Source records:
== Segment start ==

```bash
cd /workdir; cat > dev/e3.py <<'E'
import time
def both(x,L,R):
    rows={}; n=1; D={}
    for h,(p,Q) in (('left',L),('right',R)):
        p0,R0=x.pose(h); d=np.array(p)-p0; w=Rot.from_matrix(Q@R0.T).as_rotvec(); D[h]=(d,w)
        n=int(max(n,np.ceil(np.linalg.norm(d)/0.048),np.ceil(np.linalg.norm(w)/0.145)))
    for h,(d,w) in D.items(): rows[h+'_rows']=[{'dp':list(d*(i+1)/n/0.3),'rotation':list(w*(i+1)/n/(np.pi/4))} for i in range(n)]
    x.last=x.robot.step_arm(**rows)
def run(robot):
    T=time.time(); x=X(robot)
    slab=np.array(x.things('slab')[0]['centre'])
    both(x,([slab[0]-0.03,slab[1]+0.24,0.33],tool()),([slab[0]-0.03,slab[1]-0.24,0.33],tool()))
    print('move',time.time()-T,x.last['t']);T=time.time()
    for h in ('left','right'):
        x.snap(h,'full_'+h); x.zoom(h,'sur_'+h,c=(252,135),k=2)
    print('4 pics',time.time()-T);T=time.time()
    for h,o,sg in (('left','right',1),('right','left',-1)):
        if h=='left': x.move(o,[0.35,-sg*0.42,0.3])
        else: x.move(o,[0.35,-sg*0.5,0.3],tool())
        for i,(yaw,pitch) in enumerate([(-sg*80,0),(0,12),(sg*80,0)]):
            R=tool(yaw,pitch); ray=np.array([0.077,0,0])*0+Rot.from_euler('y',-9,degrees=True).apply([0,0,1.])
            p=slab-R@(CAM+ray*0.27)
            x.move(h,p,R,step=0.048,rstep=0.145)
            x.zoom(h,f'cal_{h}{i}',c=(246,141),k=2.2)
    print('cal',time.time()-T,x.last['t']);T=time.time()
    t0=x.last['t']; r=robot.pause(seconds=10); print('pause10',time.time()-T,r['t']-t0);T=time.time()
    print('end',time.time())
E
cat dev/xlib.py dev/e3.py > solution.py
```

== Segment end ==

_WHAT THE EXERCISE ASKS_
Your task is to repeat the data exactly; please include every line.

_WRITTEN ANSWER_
```bash
cd /workdir; cat > dev/e3.py <<'E'
import time
def both(x,L,R):
    rows={}; n=1; D={}
    for h,(p,Q) in (('left',L),('right',R)):
        p0,R0=x.pose(h); d=np.array(p)-p0; w=Rot.from_matrix(Q@R0.T).as_rotvec(); D[h]=(d,w)
        n=int(max(n,np.ceil(np.linalg.norm(d)/0.048),np.ceil(np.linalg.norm(w)/0.145)))
    for h,(d,w) in D.items(): rows[h+'_rows']=[{'dp':list(d*(i+1)/n/0.3),'rotation':list(w*(i+1)/n/(np.pi/4))} for i in range(n)]
    x.last=x.robot.step_arm(**rows)
def run(robot):
    T=time.time(); x=X(robot)
    slab=np.array(x.things('slab')[0]['centre'])
    both(x,([slab[0]-0.03,slab[1]+0.24,0.33],tool()),([slab[0]-0.03,slab[1]-0.24,0.33],tool()))
    print('move',time.time()-T,x.last['t']);T=time.time()
    for h in ('left','right'):
        x.snap(h,'full_'+h); x.zoom(h,'sur_'+h,c=(252,135),k=2)
    print('4 pics',time.time()-T);T=time.time()
    for h,o,sg in (('left','right',1),('right','left',-1)):
        if h=='left': x.move(o,[0.35,-sg*0.42,0.3])
        else: x.move(o,[0.35,-sg*0.5,0.3],tool())
        for i,(yaw,pitch) in enumerate([(-sg*80,0),(0,12),(sg*80,0)]):
            R=tool(yaw,pitch); ray=np.array([0.077,0,0])*0+Rot.from_euler('y',-9,degrees=True).apply([0,0,1.])
            p=slab-R@(CAM+ray*0.27)
            x.move(h,p,R,step=0.048,rstep=0.145)
            x.zoom(h,f'cal_{h}{i}',c=(246,141),k=2.2)
    print('cal',time.time()-T,x.last['t']);T=time.time()
    t0=x.last['t']; r=robot.pause(seconds=10); print('pause10',time.time()-T,r['t']-t0);T=time.time()
    print('end',time.time())
E
cat dev/xlib.py dev/e3.py > solution.py
```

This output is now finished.